Manhunt | |
---|---|
Genre | Drama |
Created by | Rex Firkin |
Starring | Alfred Lynch Peter Barkworth Cyd Hayman |
Theme music composer | Ludwig van Beethoven |
Opening theme | Symphony No. 5 (Beethoven) |
Ending theme | Symphony No. 5 (Beethoven) |
Country of origin | United Kingdom |
Original language | English |
No. of series | 1 |
No. of episodes | 26 |
Production | |
Executive producer | Rex Firkin |
Producer | Andrew Brown |
Running time | 26 x 50 minute episodes |
Production company | London Weekend Television |
Original release | |
Network | ITV |
Release | 2 January – 26 June 1970 |
Manhunt is a Second World War drama series consisting of 26 episodes, produced by London Weekend Television in 1969 and broadcast nationwide in the United Kingdom from January 1970. [1]
British pilot Jimmy Briggs (Alfred Lynch) has crashed his aeroplane in occupied France and immediately finds himself on the run from the Nazis. He comes across a resistance cell whose leader is code-named Vincent (Peter Barkworth).
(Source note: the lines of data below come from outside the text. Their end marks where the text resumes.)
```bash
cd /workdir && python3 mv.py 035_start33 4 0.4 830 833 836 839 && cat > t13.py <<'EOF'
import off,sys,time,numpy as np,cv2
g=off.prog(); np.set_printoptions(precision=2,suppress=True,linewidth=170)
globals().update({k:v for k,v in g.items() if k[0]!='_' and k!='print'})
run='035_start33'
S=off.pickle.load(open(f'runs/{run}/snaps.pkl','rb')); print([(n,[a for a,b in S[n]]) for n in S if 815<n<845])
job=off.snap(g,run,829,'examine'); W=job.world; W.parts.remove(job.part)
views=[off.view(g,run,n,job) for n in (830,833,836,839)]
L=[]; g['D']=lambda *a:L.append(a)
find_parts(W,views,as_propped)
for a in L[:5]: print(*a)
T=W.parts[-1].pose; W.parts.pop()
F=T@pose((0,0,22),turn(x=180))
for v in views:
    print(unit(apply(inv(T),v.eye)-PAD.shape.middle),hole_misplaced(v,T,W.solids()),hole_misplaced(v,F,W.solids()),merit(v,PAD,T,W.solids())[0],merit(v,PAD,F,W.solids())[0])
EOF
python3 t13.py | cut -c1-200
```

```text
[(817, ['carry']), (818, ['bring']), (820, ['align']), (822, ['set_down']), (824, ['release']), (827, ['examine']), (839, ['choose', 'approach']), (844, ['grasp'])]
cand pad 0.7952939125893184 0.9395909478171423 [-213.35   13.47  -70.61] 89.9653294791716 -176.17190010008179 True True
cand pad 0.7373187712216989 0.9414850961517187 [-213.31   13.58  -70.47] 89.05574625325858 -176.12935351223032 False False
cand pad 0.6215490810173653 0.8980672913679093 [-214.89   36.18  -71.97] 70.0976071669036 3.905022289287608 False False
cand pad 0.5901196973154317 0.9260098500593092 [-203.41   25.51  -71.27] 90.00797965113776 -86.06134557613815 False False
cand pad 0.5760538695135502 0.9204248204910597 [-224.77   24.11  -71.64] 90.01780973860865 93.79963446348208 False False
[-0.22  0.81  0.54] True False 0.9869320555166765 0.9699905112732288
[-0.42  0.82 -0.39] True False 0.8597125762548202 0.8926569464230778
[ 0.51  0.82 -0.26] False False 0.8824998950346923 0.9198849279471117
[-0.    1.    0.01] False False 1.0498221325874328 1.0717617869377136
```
Nina (Cyd Hayman), a part-Jewish agent with important information of resistance figures and addresses, also appears in the town, upset and terrified after her own Paris cell is destroyed by the Nazis. Vincent is ordered to get her back to Britain or to kill her if he has to. The three are pursued across France by SS Obersturmbannführer Lutzig (Philip Madoc) and Abwehr Sgt. Gratz (Robert Hardy), a complex psychological character who, it is implied, falls in love with Nina. Unlike many previous war dramas, the story presents the key Nazis with some nuance. Though Lutzig is a cold and relentless SS officer he can be intelligent and creative in his job; Gratz is a deeply flawed and contradictory character who fully understands his personal shortcomings. Manhunt also portrayed in detail the rivalry between the SS and the Abwehr .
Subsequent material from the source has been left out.